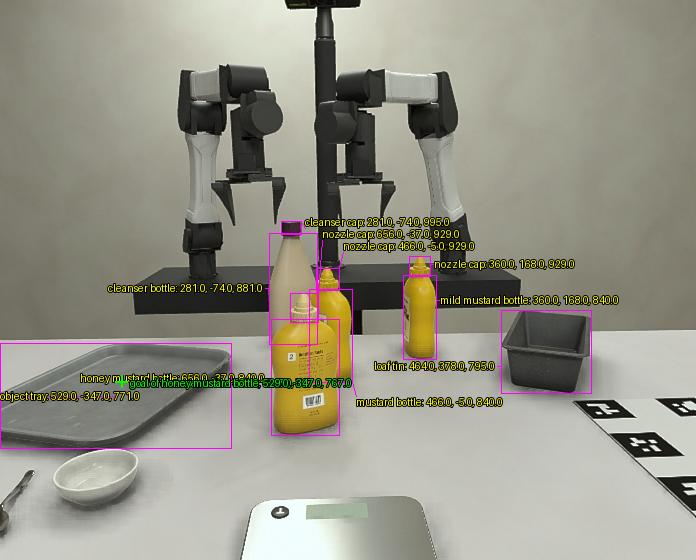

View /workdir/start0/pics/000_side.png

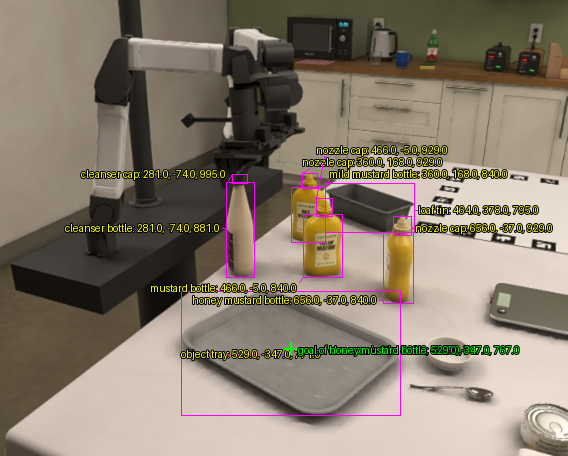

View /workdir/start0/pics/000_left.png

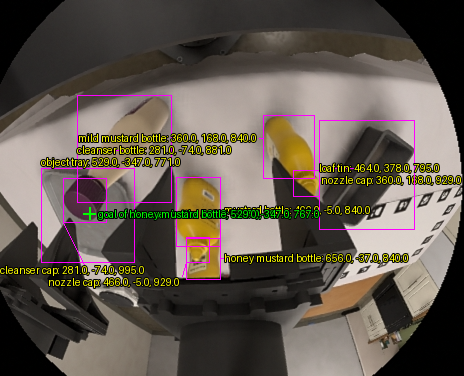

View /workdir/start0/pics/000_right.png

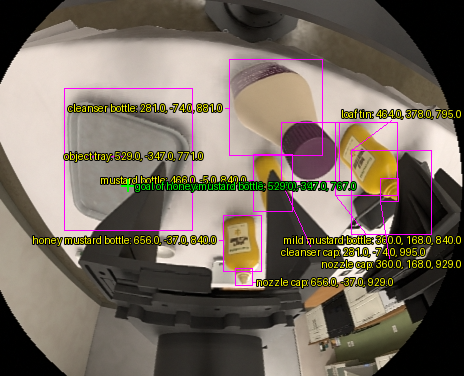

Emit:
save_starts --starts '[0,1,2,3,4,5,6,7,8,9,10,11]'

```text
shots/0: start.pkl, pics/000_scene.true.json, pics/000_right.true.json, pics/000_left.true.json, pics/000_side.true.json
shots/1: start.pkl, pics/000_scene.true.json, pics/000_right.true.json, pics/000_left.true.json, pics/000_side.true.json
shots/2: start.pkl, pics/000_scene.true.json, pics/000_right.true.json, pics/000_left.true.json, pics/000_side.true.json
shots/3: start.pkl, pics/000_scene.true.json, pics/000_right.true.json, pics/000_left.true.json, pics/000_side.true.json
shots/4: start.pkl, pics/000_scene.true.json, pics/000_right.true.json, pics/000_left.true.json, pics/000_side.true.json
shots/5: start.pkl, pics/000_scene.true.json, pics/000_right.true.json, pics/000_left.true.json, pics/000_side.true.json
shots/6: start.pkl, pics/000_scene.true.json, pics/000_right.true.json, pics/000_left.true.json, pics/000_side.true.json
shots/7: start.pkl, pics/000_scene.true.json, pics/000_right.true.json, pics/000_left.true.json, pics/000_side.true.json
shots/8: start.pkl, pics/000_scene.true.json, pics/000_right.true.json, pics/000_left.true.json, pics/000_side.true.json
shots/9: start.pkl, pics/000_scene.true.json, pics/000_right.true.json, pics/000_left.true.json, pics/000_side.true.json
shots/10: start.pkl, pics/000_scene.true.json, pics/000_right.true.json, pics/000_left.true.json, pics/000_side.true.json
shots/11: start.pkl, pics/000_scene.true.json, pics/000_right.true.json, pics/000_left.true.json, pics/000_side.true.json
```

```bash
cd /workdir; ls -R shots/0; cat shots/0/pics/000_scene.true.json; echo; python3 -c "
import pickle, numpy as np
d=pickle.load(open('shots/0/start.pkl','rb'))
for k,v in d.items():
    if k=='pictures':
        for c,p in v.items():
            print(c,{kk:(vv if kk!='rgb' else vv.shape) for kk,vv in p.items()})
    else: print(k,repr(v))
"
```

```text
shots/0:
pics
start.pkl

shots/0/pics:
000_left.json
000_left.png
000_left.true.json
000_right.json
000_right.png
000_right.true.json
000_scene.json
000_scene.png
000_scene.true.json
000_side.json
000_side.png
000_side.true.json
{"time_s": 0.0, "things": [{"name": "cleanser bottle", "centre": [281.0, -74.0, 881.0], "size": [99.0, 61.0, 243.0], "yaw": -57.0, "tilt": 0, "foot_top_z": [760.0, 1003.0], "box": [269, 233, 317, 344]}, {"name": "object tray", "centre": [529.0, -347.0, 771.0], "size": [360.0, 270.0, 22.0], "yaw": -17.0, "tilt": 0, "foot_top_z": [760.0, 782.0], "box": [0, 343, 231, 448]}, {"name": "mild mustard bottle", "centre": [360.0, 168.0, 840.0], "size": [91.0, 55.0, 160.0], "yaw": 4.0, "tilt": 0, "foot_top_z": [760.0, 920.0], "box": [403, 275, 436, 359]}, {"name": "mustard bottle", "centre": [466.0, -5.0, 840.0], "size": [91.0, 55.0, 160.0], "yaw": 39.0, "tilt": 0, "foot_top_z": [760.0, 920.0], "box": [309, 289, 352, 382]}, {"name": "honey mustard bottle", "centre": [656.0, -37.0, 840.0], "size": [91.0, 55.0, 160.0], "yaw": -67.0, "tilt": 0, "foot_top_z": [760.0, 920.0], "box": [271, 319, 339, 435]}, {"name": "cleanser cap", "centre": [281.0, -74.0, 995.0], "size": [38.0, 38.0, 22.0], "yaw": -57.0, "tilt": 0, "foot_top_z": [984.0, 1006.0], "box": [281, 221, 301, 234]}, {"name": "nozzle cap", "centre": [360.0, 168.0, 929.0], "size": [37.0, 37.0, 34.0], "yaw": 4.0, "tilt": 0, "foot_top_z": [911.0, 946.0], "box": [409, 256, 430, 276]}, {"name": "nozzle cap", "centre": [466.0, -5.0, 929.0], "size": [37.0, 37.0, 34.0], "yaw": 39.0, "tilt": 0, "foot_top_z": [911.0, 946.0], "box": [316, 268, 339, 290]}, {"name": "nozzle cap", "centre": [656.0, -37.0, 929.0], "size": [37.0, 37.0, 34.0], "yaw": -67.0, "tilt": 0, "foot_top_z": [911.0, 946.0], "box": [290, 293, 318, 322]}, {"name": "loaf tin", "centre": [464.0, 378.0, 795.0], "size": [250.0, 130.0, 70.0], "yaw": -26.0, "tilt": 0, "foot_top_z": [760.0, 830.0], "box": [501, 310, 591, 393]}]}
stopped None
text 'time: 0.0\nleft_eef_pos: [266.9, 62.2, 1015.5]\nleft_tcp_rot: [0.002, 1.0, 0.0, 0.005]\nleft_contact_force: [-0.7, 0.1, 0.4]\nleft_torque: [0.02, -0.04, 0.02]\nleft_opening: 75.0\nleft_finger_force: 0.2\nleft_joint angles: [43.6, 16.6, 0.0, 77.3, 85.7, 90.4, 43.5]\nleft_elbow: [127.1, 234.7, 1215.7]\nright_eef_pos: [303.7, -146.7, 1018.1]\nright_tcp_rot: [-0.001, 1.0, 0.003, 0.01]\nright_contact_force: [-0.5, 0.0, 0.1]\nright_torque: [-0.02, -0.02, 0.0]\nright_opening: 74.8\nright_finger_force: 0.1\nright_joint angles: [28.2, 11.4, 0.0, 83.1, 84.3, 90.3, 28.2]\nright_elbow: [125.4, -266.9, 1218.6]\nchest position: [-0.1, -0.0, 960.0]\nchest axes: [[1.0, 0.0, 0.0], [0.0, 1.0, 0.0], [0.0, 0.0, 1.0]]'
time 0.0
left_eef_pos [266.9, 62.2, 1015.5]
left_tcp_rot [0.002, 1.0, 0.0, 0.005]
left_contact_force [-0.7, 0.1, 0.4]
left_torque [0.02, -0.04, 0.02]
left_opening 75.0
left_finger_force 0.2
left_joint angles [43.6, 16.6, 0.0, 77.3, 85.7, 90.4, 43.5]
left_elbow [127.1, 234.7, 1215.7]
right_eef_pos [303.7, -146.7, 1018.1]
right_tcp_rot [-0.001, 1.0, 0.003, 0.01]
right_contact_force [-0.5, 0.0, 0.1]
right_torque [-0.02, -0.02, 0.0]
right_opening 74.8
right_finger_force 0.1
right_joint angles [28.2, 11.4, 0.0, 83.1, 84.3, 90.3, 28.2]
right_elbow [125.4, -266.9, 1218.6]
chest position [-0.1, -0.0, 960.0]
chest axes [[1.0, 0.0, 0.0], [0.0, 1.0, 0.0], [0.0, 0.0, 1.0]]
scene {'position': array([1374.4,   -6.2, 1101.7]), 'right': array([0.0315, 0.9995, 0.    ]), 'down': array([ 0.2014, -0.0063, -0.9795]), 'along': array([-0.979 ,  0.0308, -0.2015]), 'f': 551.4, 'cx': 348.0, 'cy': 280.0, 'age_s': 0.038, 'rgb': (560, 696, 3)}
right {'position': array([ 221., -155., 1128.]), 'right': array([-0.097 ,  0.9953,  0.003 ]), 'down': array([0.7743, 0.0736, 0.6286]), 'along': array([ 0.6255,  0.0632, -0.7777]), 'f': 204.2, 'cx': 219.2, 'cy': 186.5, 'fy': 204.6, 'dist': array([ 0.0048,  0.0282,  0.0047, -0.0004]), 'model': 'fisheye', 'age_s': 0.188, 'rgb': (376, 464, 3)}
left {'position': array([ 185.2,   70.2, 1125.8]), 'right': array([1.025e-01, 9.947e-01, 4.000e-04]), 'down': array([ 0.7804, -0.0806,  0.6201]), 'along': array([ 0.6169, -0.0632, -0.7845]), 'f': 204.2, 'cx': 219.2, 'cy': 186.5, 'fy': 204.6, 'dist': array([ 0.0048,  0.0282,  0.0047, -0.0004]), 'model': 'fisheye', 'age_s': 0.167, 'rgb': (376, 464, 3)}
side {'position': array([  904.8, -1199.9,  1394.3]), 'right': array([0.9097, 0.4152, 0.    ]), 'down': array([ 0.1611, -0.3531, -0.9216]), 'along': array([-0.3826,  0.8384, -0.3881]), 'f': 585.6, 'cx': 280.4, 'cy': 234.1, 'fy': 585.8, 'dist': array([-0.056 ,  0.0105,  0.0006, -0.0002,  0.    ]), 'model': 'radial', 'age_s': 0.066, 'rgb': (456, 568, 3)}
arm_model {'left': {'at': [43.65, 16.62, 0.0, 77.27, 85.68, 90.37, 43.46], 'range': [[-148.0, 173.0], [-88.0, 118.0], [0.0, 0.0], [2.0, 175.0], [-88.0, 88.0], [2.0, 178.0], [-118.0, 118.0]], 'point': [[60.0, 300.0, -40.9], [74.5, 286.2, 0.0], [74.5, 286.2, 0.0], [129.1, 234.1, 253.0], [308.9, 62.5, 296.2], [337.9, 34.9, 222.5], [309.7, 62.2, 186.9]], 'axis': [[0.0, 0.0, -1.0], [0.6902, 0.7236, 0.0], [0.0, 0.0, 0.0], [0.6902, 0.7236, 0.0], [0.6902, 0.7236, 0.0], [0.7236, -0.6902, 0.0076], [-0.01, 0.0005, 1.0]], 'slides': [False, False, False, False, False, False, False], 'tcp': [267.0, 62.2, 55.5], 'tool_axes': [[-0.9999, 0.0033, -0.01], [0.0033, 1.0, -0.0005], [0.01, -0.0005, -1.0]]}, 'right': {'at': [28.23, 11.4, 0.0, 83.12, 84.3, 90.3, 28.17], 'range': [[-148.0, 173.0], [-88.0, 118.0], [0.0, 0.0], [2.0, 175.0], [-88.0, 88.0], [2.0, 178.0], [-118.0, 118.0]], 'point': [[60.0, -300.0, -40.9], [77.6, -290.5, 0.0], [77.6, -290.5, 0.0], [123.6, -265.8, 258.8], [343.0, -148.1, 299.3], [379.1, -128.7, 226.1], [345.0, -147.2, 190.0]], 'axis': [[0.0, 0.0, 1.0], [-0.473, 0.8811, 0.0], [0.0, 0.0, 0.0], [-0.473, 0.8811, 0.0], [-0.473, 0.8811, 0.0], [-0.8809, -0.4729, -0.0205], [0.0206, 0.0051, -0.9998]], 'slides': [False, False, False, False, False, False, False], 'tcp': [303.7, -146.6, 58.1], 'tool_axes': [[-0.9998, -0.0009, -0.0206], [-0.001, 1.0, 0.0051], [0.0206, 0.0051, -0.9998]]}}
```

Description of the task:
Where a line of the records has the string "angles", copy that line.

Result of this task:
text 'time: 0.0\nleft_eef_pos: [266.9, 62.2, 1015.5]\nleft_tcp_rot: [0.002, 1.0, 0.0, 0.005]\nleft_contact_force: [-0.7, 0.1, 0.4]\nleft_torque: [0.02, -0.04, 0.02]\nleft_opening: 75.0\nleft_finger_force: 0.2\nleft_joint angles: [43.6, 16.6, 0.0, 77.3, 85.7, 90.4, 43.5]\nleft_elbow: [127.1, 234.7, 1215.7]\nright_eef_pos: [303.7, -146.7, 1018.1]\nright_tcp_rot: [-0.001, 1.0, 0.003, 0.01]\nright_contact_force: [-0.5, 0.0, 0.1]\nright_torque: [-0.02, -0.02, 0.0]\nright_opening: 74.8\nright_finger_force: 0.1\nright_joint angles: [28.2, 11.4, 0.0, 83.1, 84.3, 90.3, 28.2]\nright_elbow: [125.4, -266.9, 1218.6]\nchest position: [-0.1, -0.0, 960.0]\nchest axes: [[1.0, 0.0, 0.0], [0.0, 1.0, 0.0], [0.0, 0.0, 1.0]]'
left_joint angles [43.6, 16.6, 0.0, 77.3, 85.7, 90.4, 43.5]
right_joint angles [28.2, 11.4, 0.0, 83.1, 84.3, 90.3, 28.2]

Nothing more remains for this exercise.